Abstract

The expansion of the universe is one of the greatest discoveries of the 20th century. It is perhaps the most relevant fact discovered by man about his origins. On the other hand, until the identification of the cosmic microwave background radiation by Arnio Penzias and Robert Wilson in 1965, the recognition that the recession of distant galaxies increases with distance was the astronomical observation that most stimulated the birth of modern cosmology. This observational result is mainly associated with the American astronomer Edwin Hubble (1889-1953), who for this reason is often identified as the astronomer who discovered the expansion of the universe, as the discovery of the recession of distant galaxies was understood as proof of the expansion of the universe. In this context, it is his 1929 paper that is usually cited whenever the expansion of the universe is attributed to Hubble.However, on none of these pages does Hubble ever refer to the expansion of the universe.
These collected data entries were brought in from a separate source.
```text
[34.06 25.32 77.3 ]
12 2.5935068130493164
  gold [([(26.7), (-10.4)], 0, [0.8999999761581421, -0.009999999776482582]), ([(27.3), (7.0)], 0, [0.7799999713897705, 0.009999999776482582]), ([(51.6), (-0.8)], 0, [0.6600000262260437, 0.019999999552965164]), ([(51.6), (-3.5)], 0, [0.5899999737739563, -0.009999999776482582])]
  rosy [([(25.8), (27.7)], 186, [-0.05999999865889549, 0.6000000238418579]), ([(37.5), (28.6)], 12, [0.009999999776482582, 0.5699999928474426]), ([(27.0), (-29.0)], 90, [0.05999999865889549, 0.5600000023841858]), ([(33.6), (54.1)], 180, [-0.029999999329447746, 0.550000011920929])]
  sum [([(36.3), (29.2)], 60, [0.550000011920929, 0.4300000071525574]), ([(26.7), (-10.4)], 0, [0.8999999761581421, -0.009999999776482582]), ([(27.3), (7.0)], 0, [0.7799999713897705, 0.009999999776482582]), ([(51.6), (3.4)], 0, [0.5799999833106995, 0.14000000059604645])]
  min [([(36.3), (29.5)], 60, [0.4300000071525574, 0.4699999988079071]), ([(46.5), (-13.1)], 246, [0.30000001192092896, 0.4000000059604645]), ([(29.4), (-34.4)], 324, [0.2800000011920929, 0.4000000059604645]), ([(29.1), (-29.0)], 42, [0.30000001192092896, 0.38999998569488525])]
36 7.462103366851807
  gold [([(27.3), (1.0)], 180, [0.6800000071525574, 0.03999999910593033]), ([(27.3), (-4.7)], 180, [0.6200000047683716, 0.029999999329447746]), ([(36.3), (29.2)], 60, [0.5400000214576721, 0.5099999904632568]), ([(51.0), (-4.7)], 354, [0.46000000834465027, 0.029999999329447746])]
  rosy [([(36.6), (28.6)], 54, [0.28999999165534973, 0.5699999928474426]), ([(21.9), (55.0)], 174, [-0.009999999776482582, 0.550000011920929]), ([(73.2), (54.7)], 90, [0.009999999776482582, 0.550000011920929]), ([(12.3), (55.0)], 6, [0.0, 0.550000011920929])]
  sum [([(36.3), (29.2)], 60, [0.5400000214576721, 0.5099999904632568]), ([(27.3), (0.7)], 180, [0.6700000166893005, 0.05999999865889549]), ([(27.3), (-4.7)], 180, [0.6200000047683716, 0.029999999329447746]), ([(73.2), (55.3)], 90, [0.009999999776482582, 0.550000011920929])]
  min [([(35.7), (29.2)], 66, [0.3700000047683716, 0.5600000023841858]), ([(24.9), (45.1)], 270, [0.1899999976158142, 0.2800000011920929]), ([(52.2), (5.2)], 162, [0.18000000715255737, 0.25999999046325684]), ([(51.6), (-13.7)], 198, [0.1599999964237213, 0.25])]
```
We will see, moreover, that the process that leads to this result is a long and complex one, in which several astronomers and theoretical physicists intervened, and whose interpretation is still the subject of heated debates. Here we will recall some of the authors and their respective works that most contributed to the idea of the expansion of the universe, as well as analyze some of their assumptions. We will then discuss the possibility that there are variants of the Standard Model compatible with current observations, taking into account the probable existence of heterogeneities in the distribution of matter in a very early period of the history of the universe.